Monday, February 4, 2008

on infidelity

i'm telling you because, well, i knew you would find out somehow. so i thought it would be better if you heard it directly from me.

i....

i started a blog on myspace
. sigh. i know. yes. the one with the goth highschool kids and the bands and the famously unworthy dane cooks. i know. i knew better.

it started out harmless enough. we just flirted. i got a page because all the other artists had them. but i didn't get involved. in fact, i really disliked it. repulsed by it even. i would actively ignore it.

but then, something happened. i started getting friend requests from people who were not trying to sell me get-rich-quick schemes. i started making connections with people. like my cousin. and started learning strange tidbits of information about people i only kinda sorta knew. and then it went outta control.

it made me feel like i knew these people. like they could know me. like somehow seeing scrolling slide shows of their weddings and their kittens and their strange antics that involved gum, magnets, and a pineapple... it was like i knew their kittens and their husbands and their gum, magnets, and pineapples.

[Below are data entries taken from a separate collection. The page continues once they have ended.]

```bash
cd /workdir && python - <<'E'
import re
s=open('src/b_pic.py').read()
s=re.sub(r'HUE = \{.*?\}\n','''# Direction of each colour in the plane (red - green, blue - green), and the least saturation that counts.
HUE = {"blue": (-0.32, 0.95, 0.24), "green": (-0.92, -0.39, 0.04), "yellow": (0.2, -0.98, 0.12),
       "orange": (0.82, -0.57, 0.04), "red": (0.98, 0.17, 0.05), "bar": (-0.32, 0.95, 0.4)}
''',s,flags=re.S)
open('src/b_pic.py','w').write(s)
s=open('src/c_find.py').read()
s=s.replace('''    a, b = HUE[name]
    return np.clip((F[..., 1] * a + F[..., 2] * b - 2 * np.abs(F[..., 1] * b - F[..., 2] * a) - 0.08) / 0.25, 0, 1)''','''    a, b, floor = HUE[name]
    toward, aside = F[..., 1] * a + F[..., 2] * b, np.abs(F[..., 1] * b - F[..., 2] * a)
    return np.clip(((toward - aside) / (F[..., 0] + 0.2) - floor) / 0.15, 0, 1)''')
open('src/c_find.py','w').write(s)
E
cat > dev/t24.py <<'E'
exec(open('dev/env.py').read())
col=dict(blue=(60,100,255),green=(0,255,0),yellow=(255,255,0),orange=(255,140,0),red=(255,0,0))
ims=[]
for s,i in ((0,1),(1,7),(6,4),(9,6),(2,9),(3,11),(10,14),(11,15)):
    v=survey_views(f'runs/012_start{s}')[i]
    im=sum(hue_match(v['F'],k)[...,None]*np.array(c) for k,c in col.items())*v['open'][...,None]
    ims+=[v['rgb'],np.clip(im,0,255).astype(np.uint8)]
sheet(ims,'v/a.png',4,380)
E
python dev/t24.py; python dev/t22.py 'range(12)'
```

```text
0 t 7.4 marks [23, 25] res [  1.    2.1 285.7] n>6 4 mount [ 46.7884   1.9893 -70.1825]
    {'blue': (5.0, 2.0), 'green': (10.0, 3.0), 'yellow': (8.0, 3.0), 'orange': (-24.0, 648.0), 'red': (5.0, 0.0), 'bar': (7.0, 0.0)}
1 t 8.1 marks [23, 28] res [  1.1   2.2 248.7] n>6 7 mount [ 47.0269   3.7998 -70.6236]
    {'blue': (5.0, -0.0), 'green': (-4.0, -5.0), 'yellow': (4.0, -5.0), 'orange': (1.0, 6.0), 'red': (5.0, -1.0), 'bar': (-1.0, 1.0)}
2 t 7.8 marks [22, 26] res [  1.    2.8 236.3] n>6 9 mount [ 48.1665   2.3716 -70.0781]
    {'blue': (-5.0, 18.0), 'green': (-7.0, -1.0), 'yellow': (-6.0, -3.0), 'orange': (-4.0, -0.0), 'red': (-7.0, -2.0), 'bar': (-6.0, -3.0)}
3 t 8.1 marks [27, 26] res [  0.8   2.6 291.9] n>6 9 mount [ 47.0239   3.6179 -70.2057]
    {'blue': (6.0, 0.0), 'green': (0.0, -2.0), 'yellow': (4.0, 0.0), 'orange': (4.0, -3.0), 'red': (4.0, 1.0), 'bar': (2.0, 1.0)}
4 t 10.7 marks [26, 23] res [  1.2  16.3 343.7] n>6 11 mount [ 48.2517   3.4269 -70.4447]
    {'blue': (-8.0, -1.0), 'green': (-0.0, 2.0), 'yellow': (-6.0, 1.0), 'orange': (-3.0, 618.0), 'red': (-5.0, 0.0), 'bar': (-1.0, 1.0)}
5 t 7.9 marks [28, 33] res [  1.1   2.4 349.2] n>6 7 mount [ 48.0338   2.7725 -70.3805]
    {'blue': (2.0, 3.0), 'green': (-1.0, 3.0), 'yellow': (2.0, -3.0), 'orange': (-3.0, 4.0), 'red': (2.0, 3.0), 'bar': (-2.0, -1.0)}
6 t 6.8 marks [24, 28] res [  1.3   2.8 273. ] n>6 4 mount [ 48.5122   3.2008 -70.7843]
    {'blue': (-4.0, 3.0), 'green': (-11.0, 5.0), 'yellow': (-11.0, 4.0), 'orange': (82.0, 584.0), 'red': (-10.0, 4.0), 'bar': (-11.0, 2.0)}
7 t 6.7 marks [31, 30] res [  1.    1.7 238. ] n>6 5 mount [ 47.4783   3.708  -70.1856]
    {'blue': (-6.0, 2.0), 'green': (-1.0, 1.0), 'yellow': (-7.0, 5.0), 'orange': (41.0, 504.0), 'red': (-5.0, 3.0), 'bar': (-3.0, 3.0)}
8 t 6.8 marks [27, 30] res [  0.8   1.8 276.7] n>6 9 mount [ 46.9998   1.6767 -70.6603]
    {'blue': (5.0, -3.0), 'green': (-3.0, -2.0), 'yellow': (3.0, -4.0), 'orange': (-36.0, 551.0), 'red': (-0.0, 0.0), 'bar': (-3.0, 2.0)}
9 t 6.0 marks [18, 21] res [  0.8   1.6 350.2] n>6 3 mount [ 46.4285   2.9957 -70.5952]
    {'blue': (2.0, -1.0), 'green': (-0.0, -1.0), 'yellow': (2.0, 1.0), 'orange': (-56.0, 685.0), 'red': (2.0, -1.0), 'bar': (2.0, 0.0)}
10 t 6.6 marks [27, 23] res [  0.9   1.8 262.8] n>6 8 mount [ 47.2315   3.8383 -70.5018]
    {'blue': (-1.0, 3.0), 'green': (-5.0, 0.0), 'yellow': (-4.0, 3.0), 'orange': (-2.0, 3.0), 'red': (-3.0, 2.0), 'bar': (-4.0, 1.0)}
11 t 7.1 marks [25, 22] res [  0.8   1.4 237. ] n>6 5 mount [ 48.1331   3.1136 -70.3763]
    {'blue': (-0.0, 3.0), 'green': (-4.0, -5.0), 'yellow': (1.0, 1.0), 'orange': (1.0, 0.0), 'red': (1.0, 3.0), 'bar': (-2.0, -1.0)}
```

and then, it happened. i posted a blog. and i knew that was the beginning.

but myspace means nothing to me, nothing! it's nothing like i have with you. i don't tell it my secrets. we don't have a...history. it is only words! mindless, meaningless words!

how was it?

it's, um... different.

i guess i wanted to feel younger. like i still had it. like i could talk like the cool kids and the hipsters. you know, use emoticons and only spell out every other word. i still don't like it very much. and it's not because you're not meeting my needs. i probably won't be blogging there much longer. you know, once the novelty runs out.

but still, i thought i'd ask. can we have an open blogging relationship?